Dix ans après l’Accord de Paris, les dirigeants mondiaux se retrouvent à Belém pour la COP30, dans un contexte de tensions climatiques croissantes et d’urgences énergétiques multiples. Alors que le mot-clé « COP30 » s’impose dans les agendas politiques, la question de la transition énergétique revient au centre du débat : les engagements pris depuis 2015 ont-ils réellement ouvert la voie à une substitution des énergies fossiles par les renouvelables ?
L’essor des renouvelables ne signifie pas encore la fin des fossiles
La dynamique des énergies renouvelables semble incontestable. En 2024, la demande mondiale d’énergie a progressé de 2,2 %, portée par une hausse de 4,3 % de la consommation électrique, selon le dernier rapport de l’Agence internationale de l’énergie (AIE). Dans ce contexte, 38 % de l’augmentation de l’offre énergétique mondiale a été assurée par des sources renouvelables. L’accélération est également technologique. « Nous avons presque toutes les technologies nécessaires pour sortir des énergies fossiles », affirme Cédric Philibert, chercheur spécialiste du climat dans Le Nouvel Obs. L’innovation et les investissements ont permis de rendre l’éolien terrestre et le photovoltaïque compétitifs, voire dominants, dans certains marchés régionaux.
Pourtant, cette dynamique ne s’est pas traduite par une réduction significative de la part des énergies fossiles dans le mix énergétique global. En 2015, ces dernières représentaient 83 % de l’approvisionnement mondial. En 2024, elles atteignent encore 80 %. Cette légère baisse masque une stagnation structurelle, dénoncée par de nombreux observateurs. Selon Transitions & Énergies, le système énergétique mondial reste « massivement dominé par les énergies fossiles ». Les renouvelables progressent, mais ne remplacent pas les fossiles : elles s’y ajoutent. Un constat résumé dans les colonnes du Monde : « Il n’y a pas encore de substitution des fossiles vers les renouvelables, mais nous sommes à un point de bascule ».

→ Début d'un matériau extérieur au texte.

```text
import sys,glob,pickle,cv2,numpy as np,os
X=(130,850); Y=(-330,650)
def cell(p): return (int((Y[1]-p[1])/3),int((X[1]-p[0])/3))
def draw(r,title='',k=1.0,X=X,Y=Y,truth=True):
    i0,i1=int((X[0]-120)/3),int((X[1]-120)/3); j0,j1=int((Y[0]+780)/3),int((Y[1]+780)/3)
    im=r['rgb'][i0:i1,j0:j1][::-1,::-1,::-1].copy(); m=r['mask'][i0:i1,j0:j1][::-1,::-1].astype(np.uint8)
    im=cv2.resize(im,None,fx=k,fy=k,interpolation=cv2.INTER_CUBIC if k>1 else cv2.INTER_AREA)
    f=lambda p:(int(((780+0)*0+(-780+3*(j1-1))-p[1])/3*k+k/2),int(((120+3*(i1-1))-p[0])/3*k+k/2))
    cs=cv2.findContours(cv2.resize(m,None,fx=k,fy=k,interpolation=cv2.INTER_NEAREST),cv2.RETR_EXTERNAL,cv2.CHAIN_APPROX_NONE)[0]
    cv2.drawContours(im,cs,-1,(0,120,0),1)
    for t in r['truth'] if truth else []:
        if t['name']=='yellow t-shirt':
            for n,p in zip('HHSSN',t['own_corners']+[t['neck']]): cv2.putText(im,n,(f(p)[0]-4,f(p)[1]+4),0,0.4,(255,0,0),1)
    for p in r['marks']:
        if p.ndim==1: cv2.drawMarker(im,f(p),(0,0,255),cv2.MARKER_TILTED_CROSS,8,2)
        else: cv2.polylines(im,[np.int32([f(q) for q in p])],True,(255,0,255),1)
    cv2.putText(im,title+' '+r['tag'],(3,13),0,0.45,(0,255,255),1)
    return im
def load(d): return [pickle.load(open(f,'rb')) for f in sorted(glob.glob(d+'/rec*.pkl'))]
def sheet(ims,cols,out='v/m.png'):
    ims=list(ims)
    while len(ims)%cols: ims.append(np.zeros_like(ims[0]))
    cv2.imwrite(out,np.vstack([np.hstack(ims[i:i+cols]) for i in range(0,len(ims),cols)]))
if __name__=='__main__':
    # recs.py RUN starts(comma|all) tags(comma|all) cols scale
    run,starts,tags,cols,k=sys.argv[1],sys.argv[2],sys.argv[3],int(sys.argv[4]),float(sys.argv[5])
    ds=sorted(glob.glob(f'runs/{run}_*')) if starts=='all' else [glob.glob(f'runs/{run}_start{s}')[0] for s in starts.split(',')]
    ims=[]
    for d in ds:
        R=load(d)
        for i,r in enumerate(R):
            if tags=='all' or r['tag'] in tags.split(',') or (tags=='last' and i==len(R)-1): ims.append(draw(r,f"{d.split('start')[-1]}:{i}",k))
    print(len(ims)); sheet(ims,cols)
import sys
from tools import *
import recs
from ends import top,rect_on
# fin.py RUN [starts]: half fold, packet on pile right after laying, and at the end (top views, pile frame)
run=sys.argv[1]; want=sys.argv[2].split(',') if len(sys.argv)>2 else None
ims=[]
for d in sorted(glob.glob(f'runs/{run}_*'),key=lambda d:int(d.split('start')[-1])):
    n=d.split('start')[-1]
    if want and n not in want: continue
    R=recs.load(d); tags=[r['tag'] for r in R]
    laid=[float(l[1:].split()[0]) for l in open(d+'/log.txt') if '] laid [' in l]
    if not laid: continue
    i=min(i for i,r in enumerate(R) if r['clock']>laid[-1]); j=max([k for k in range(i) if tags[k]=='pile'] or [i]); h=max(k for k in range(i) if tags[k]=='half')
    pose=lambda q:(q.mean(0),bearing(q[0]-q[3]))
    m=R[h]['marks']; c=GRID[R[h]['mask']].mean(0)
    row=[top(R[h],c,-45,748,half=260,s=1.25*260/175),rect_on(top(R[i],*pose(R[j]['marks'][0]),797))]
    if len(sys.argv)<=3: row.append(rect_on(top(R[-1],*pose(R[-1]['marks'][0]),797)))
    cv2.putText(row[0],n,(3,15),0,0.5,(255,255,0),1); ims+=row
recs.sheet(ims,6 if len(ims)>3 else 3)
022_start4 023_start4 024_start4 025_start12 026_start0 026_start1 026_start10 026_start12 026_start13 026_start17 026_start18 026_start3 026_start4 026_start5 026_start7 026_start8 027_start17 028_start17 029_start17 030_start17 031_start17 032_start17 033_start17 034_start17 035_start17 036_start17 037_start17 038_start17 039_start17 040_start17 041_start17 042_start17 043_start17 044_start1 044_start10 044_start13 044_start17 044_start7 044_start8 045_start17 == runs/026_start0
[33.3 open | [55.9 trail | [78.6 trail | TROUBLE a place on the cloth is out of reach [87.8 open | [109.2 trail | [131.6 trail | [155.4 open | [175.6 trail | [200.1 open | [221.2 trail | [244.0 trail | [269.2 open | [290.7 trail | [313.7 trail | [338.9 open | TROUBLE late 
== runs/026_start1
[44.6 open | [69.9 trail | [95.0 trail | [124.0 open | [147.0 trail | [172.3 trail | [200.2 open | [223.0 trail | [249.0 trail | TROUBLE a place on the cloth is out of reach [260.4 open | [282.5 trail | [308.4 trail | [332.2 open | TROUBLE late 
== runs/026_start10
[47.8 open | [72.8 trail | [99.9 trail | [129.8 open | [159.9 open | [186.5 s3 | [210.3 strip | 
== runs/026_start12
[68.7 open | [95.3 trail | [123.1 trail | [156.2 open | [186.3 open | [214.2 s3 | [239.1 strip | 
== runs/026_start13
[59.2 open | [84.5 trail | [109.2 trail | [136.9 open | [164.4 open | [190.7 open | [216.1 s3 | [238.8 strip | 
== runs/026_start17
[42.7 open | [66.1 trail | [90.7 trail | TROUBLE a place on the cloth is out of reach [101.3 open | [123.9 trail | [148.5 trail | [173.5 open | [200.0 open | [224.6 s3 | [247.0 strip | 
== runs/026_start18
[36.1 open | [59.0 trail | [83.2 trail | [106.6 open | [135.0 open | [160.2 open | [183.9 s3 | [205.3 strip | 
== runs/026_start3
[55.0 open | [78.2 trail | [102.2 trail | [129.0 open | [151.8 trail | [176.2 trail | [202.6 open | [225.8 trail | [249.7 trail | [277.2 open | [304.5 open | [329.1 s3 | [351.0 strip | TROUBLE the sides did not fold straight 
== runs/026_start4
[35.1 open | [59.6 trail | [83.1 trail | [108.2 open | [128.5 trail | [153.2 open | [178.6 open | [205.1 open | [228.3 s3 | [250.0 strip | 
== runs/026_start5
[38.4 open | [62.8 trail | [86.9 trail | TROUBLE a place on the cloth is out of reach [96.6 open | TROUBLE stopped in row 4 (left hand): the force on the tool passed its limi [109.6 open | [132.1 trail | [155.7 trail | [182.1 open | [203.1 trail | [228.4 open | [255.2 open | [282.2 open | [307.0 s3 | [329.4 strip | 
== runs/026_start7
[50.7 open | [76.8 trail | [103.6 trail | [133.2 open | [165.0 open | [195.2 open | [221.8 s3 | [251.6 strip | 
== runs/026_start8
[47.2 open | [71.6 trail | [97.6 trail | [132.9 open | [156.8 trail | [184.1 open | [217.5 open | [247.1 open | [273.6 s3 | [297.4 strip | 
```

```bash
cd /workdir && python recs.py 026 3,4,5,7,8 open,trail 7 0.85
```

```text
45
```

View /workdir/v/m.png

Une transition freinée par les inerties économiques et géopolitiques
Les freins à la transition sont multiples. D’abord, la croissance énergétique mondiale est tirée par les économies émergentes, qui absorbent plus de 80 % de l’augmentation de la demande. Ainsi, même si la part relative des renouvelables augmente, le volume absolu de consommation fossile reste élevé, voire en hausse. Ensuite, les chiffres confirment une réalité difficile à transformer : selon l’Energy Institute, les énergies fossiles représentaient encore 86 % de la consommation mondiale d’énergie primaire en 2024. Ce niveau, quasi stable depuis une décennie, illustre la lenteur des changements structurels.

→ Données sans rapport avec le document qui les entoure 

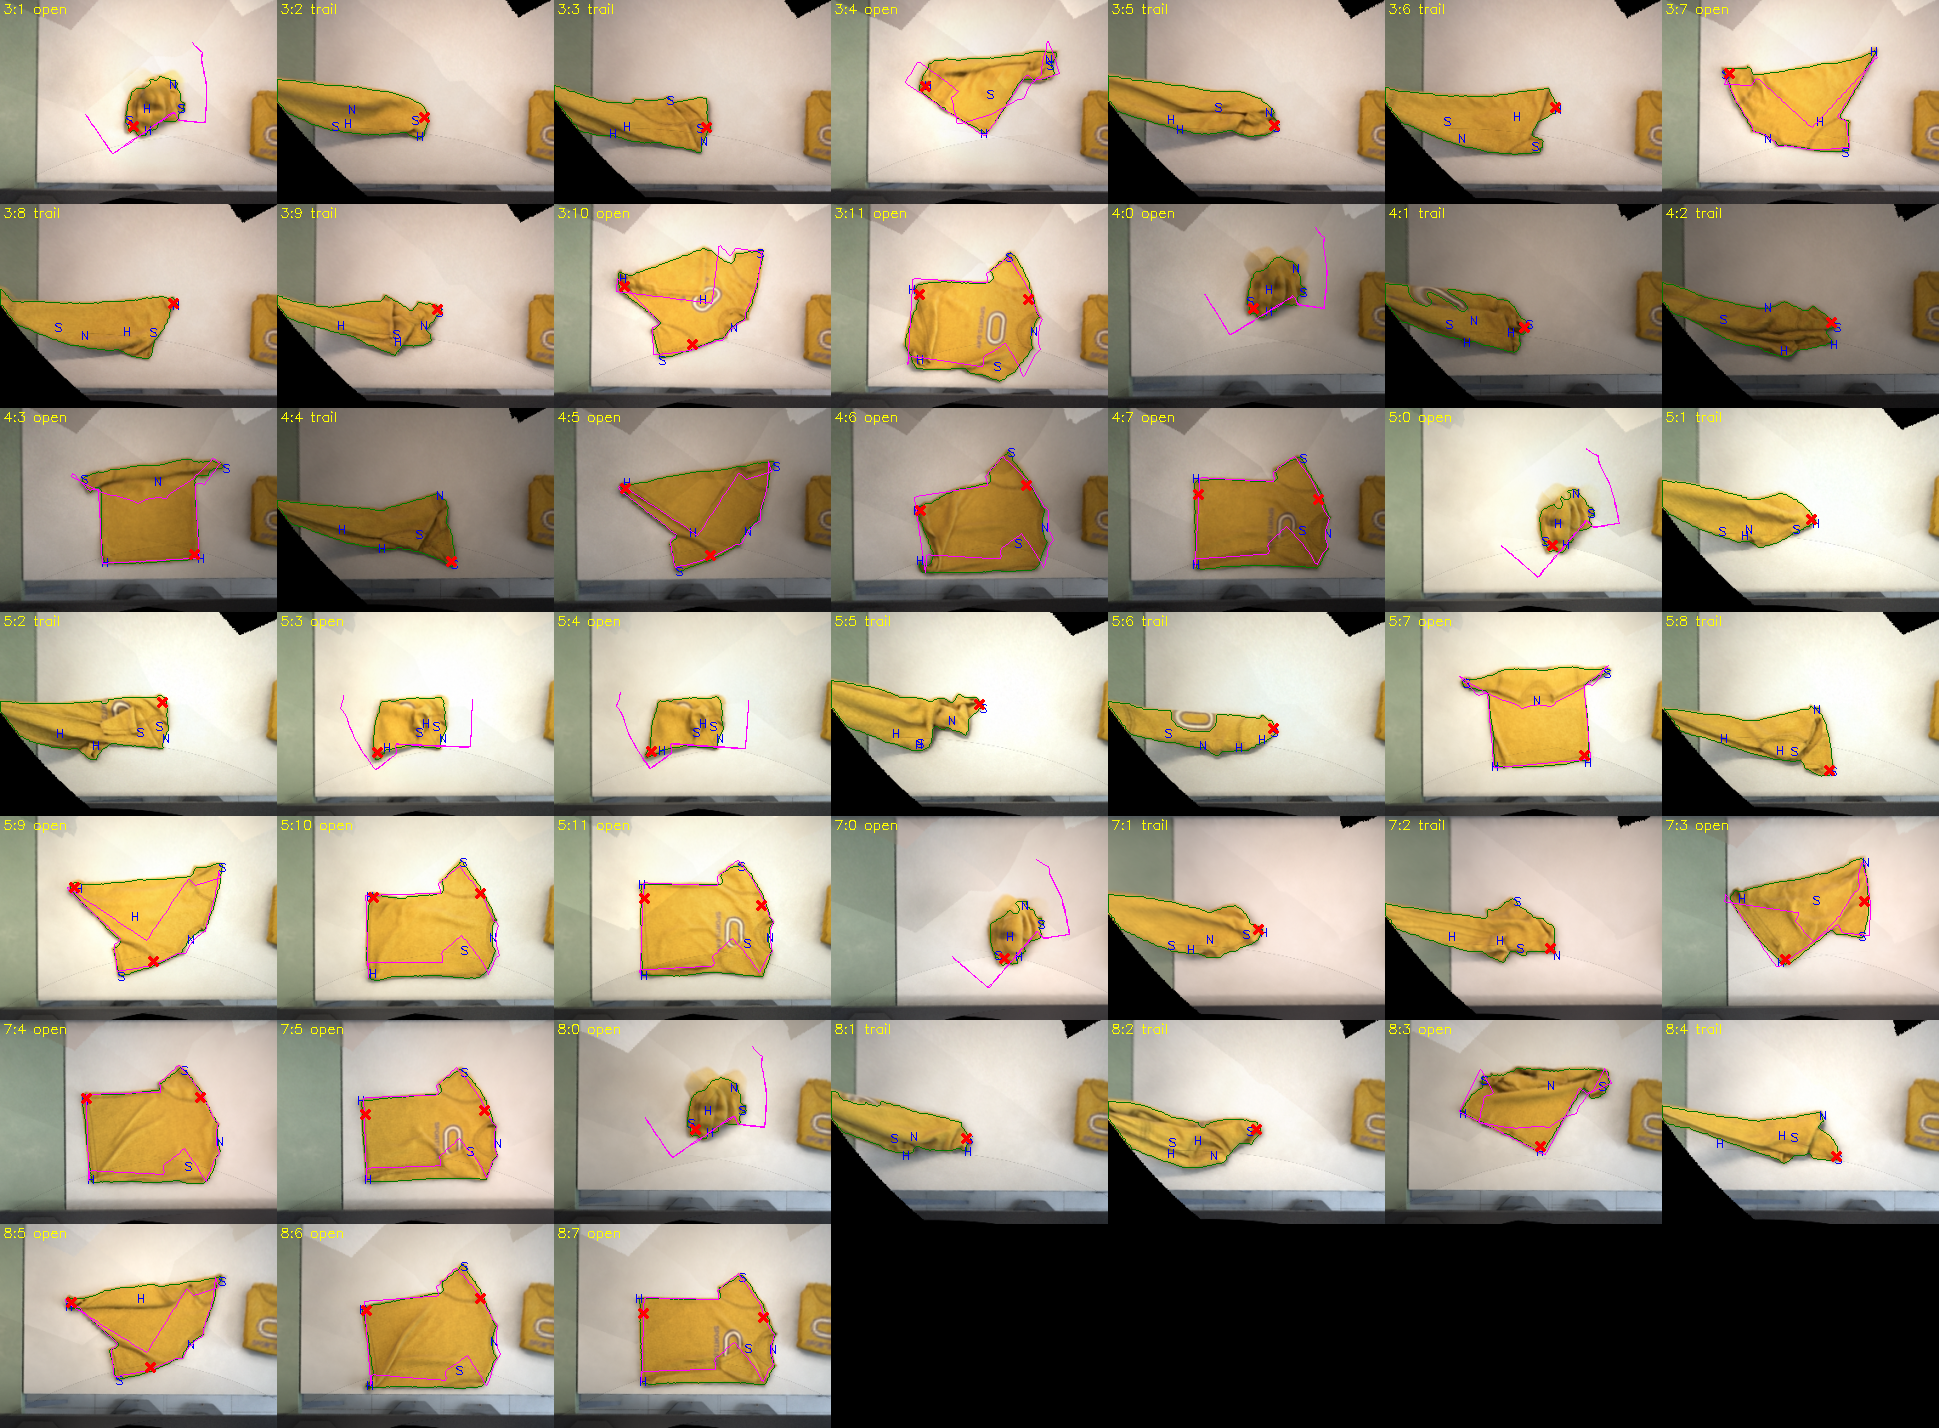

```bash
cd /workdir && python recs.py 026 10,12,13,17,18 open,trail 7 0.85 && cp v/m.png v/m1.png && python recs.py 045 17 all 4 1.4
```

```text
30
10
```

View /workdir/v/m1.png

Autre obstacle majeur, les financements. L’aide promise par les pays développés pour accompagner la transition énergétique du Sud global, à hauteur de 100 milliards de dollars par an, n’a jamais été pleinement atteinte. Selon l’African Energy Chamber, ce retard compromet les stratégies de développement sobres en carbone dans de nombreux États africains. Enfin, les politiques publiques manquent souvent de cohérence. Plusieurs rapports, dont celui de l’Associated Press, notent que certains gouvernements prévoient une augmentation de leur production fossile malgré leurs engagements climatiques. Ce double discours freine la crédibilité des feuilles de route de transition.

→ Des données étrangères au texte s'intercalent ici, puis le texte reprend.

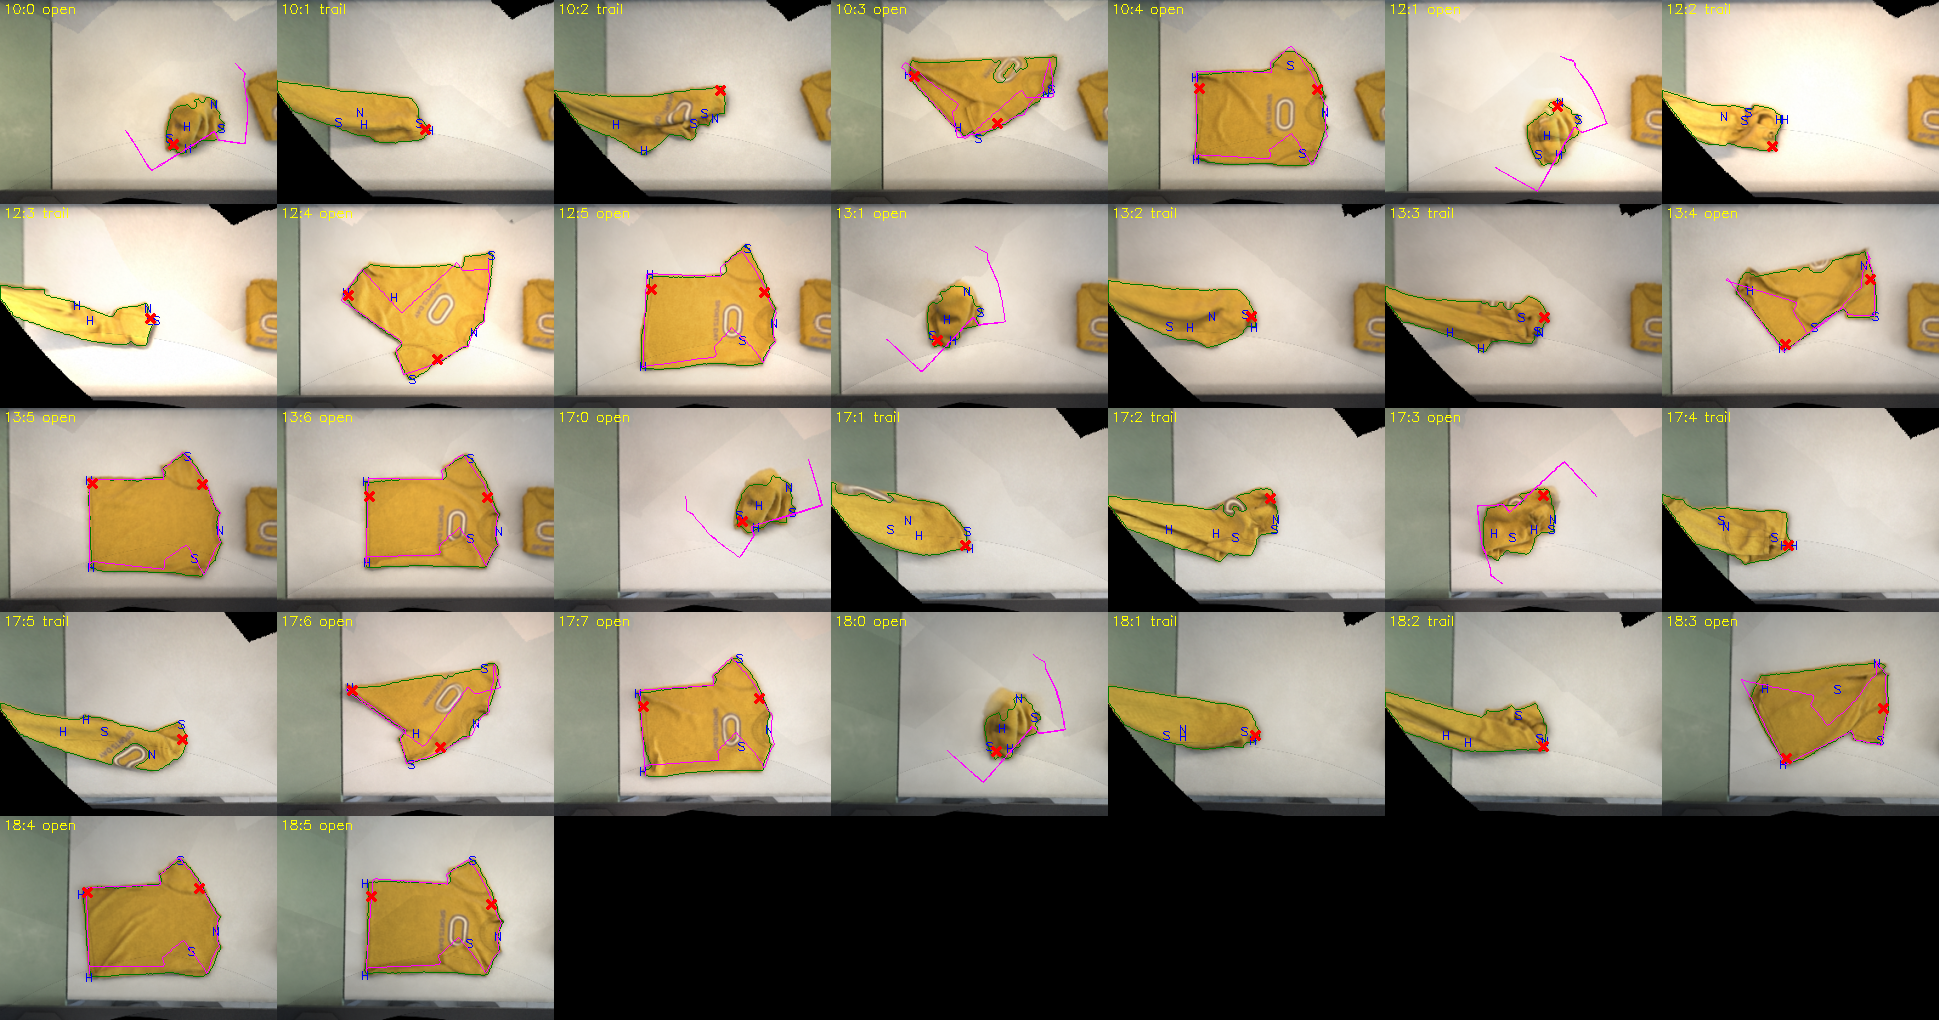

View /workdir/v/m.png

COP30 : test grandeur nature pour une volonté politique mondiale
Dans ce contexte, la COP30 représente un tournant potentiel. Réunie à Belém, une ville symbolique au cœur de l’Amazonie, la conférence devra démontrer que la communauté internationale est prête à s’engager vers une véritable sortie des énergies fossiles. Des attentes fortes pèsent sur les États-parties : intégrer pour la première fois des objectifs chiffrés de réduction de l’usage des combustibles fossiles dans les Contributions déterminées au niveau national (NDC), et débloquer des financements massifs pour soutenir les infrastructures renouvelables. Pour respecter l’objectif de l’Accord de Paris (+1,5 °C), une réduction de 42 % des émissions mondiales de gaz à effet de serre d’ici 2030 est nécessaire, selon le Programme des Nations unies pour l’environnement.
Ce chiffre implique non seulement un pic rapide des émissions, mais aussi un basculement net vers un mix énergétique décarboné. Pourtant, nombre d’observateurs restent sceptiques. Comme le souligne un article de Transitions & Énergies : « Nous ne faisons qu’ajouter des sources d’énergie à celles existantes… ». Tant que cette logique d’addition, et non de substitution, prédomine, la transition restera partielle. Belém ne sera donc pas seulement un sommet climatique : ce sera une épreuve de vérité. La transition énergétique est en marche, mais son horizon dépend désormais moins de la technologie que de la volonté politique.